И почему бы, сказал мой собеседник, не взять лицо сына для памятника отцу – ведь какое-то сходство было?
– Великолепно, – перебил Биланкин и, как я понимаю, приготовился просить разрешения использовать эту идею в печати.
– Но тут возникло неожиданное соображение, – задумчиво продолжала я. – Вы слышали такое имя – Розеллс, Мартина Розеллс? Та португалка, с сиамской кровью, которая привела сюда корабли Лайта, принадлежавшие, кстати, калькуттскому торговому дому Журдена Салливэна и, извините, де Соза? У них с Лайтом было четверо детей, включая Уильяма, и неподалеку отсюда сохранился переулок – Мартина-лэйн, домиков в шесть.
Биланкин молчал. И я закончила:
– Так вот, если когда-нибудь здесь будет памятник Лайту, то многие, многие люди будут искать в нем черты Мартины Розеллс. Напишите об этом при случае, господин Биланкин.
Главный редактор поднялся, держа мокрую гранку на руке, как официант салфетку. Моргнул несколько раз, глядя на меня сверху:
– Де Соза. А не де Суза (тут я приготовилась ощериться). Ну, конечно. Простите меня, госпожа де Соза, мне следовало бы вас узнать – это вы главный администратор замечательного кабаре, вечер в котором мне пришлось вчера прервать так неожиданно. Благодарю за приглашение. Это преступление мне все испортило. Но каково же было мое удивление, когда мне сказали, что мои репортеры знали заранее какие-то подробности этого убийства, более того – знали от вас. Это правда? Какое отношение вы имеете к этой истории?

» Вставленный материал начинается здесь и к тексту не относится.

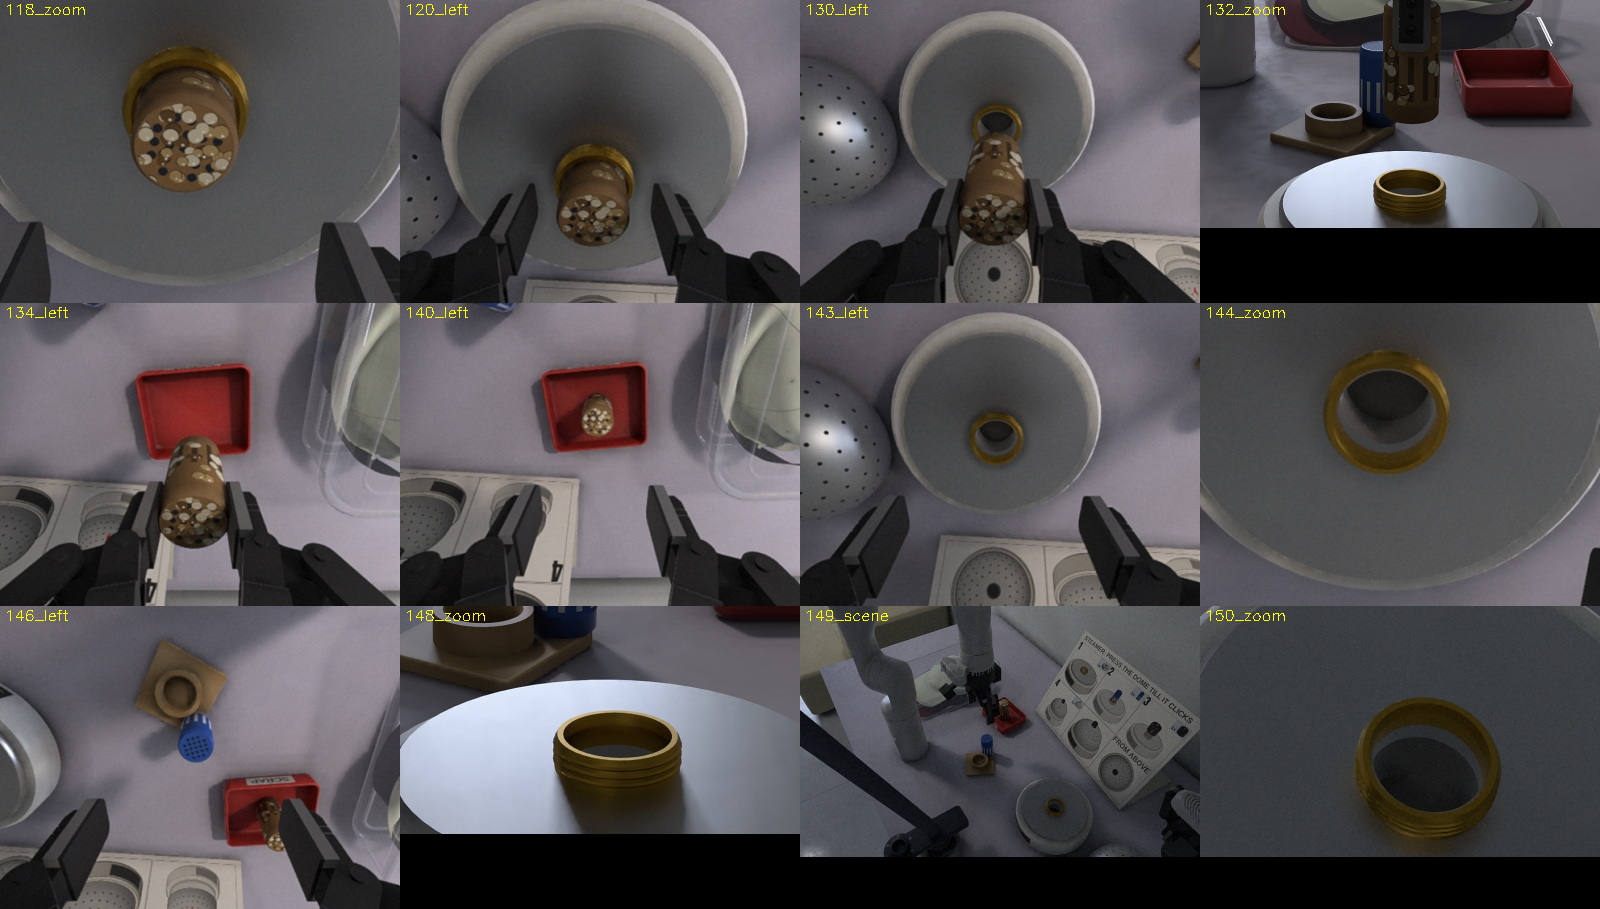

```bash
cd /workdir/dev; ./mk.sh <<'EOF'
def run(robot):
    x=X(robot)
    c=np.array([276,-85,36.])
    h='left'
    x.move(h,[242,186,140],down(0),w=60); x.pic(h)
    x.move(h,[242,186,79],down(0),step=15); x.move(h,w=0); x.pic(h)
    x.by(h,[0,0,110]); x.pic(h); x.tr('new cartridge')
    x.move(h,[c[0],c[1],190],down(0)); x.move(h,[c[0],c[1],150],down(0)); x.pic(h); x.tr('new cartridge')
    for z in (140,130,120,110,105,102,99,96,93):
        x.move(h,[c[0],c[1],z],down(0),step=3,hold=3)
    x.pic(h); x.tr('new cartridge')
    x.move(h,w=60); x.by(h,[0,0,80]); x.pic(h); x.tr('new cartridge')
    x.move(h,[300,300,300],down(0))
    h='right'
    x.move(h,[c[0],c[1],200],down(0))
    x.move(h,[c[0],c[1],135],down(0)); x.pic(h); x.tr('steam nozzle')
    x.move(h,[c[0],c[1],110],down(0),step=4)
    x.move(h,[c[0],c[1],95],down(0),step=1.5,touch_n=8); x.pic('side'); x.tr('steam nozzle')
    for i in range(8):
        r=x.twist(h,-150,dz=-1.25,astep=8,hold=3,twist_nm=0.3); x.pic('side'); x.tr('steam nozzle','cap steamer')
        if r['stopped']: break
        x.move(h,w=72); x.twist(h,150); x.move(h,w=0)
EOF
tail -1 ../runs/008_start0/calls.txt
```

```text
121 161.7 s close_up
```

Вот тут я задумалась: а какое, на самом-то деле, я имею отношение к этой истории? Скорее, это она как-то упорно старается иметь отношение ко мне.
В общем, не то чтобы я прямо тогда, в редакции, предугадала, сколько раз еще мне будут задавать этот и другие неприятные вопросы. Но, видимо, что-то почувствовала. И ответила с чарующей улыбкой:
– Не большее, чем вы. Вы сидели тогда за столиком со Стайном и Джошуа, вот и я за пару дней до этого тоже имела приятный разговор с джентльменом из полиции. И решила принести пользу моему старому другу в вашей газете. И только.
– Да-да-да, – задумчиво сказал Биланкин и повторил: – Розеллс, Мартина Розеллс. Чем больше тут работаешь, тем больше понимаешь, что ничего простого в этих краях нет и не будет. Первым уроком для меня было, когда я назвал – просто назвал – имя Ганди в одной из первых своих передовых. И получил от местных индийцев шесть дюжин писем, в которых говорилось, что мне еще многое предстоит узнать в жизни, прежде чем получить моральное право хотя бы упоминать светлое имя Махатмы или, скажем, мыть его ноги. Заметьте, это я еще не критиковал его, а просто написал «Ганди»… Я вас покину, извините.
И с гранкой на руке он двинулся обратно в кабинет. А я, с грузом книг и журналов – обратно на раскаленную улицу, в многоголовую толпу.
… И только когда стемнело и птица куай закончила в моем саду свою вечернюю серенаду (куай, куай, куай – все выше тоном), торжествующая Мартина доложила: телефон, сеньора.
– Элистер, даже не думайте, что я настолько глупа, чтобы на вас сердиться. Я все знаю. Кроме одного: вы собираете чемодан?
Пауза, в течение которой я смотрела во тьму сада.
– Послезавтра, на «Таламбе», – ответил он наконец, и я совершенно не удивилась. – Нас держали на цыпочках весь прошлый вечер и весь сегодняшний день, хотя разговаривать с нами было не о чем. Полный хаос, по коридорам топают озверевшие инспекторы… А в итоге – домой. Жаль. Очень жаль.
– Вы вчера назвали меня птицей, Элистер…
– Исключительно в знак уважения и симпатии…
– Так вот, позвольте проявить птичье любопытство и спросить – факт убийства господина Уайтмена палочками для еды установлен уже официально?